このような名前空間の考え方を「スキーマ」と呼びます。Oracleデータベースの場合、Oracleユーザーを作成すれば、そのユーザー名と同じスキーマが自動的に作成されます(図1)。
ほかのユーザーが所有するオブジェクトには、「スキーマ名.オブジェクト名」の形式でアクセスします。
3.基本のデータベースオブジェクト
データベースで扱うオブジェクトにはさまざまなものがあります。基本のデータベースオブジェクトは次のようなものです。
オブジェクトのタイプ | 説明 |
---|---|
表 | データを格納する基本となるオブジェクト。定義として列を持ち、行を格納する |
ビュー | 1つ以上の表データに対する問い合わせ結果を表示するための論理的な定義。SELECT文に名前を付けたもの |
シノニム | オブジェクトの別名 |
索引 | 問い合わせのパフォーマンスを向上させるため、列値と行へのポインタを格納したもの |
順序 | 一意の番号を生成 |
どのようなときにどのオブジェクトを使用するのかを把握しておきましょう。
4.表の作成
表を作成するには、事前に表の作成権限(CREATE TABLE権限)と領域の割り当てが必要です。

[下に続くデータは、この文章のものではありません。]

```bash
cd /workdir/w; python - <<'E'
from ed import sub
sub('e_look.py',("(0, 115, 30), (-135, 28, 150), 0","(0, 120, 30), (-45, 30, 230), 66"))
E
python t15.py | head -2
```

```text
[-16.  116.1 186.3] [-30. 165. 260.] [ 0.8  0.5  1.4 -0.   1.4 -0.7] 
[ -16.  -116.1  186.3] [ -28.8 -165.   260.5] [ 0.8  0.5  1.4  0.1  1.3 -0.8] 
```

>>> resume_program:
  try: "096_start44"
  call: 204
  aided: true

まず列を定義する必要があります。列には、格納するデータのタイプを識別するためのデータ型が必要です。Oracleデータベースの基本的なデータ型には次のものがあります。
データ型 | 説明 | データ例 |
---|---|---|
CHAR(サイズ) | 固定長の文字データ。サイズ不足分は空白で埋める。サイズは1〜2000 | 'ABC ' |
VARCHAR2(サイズ) | 可変長の文字データ。サイズは1〜4000 | 'ABC' |
LONG | 可変長の文字データ。サイズは最大2GB | 'ABC' |
CLOB | 可変長の文字データ。サイズは最大4GB | 'ABC' |
NUMBER(p,s) | 数値データ。精度pと位取りsを指定しない場合は浮動小数点(38けた) | 123、123.45 |
DATE | 日付データ。4けたの年、月、日、時間、分、秒を紀元前4712年1月1日から西暦9999年12月31日まで扱える | '2006-01-15 17:15:30' |
TIMESTAMP | 秒以下の小数部(最大9けた、デフォルト6けた)を含むDATE型の拡張データ型 | 06-01-15 00:18:22.627000 |
RAW | バイナリデータ。サイズは1〜2000 | 画像ファイルや音声ファイルなど |
LONG RAW | バイナリデータ。サイズは最大2GB | 画像ファイルや音声ファイルなど |
BLOB | バイナリデータ。サイズは最大4GB | 画像ファイルや音声ファイルなど |
BFILE | 外部ファイルとしてのバイナリデータ。サイズは最大4GB | 画像ファイルや音声ファイルなど |
ROWID | ROWID(データベース内の行を一意に識別できるアドレス)を格納 | AAAL+ZAAEAAAAAdAAA |
Database Controlで表を作成するには、表名、スキーマ、格納表領域、列名、データ型(サイズ)の指定を行います(図2)。
可変長の文字列を格納できるデータ型を選択しなさい。
a.CHAR
b.NUMBER
c.VARCHAR2
d.DATE
正解:c
表の列で使用できるデータ型の特徴に関する問題です。文字列を扱うことのできるデータ型には、CHAR、VARCHAR2、LONG、CLOBがあります。このうち、可変長(格納するデータどおりの領域を使用)となるのはVARCHAR2、LONG、CLOBデータ型です。正解cが該当しますね。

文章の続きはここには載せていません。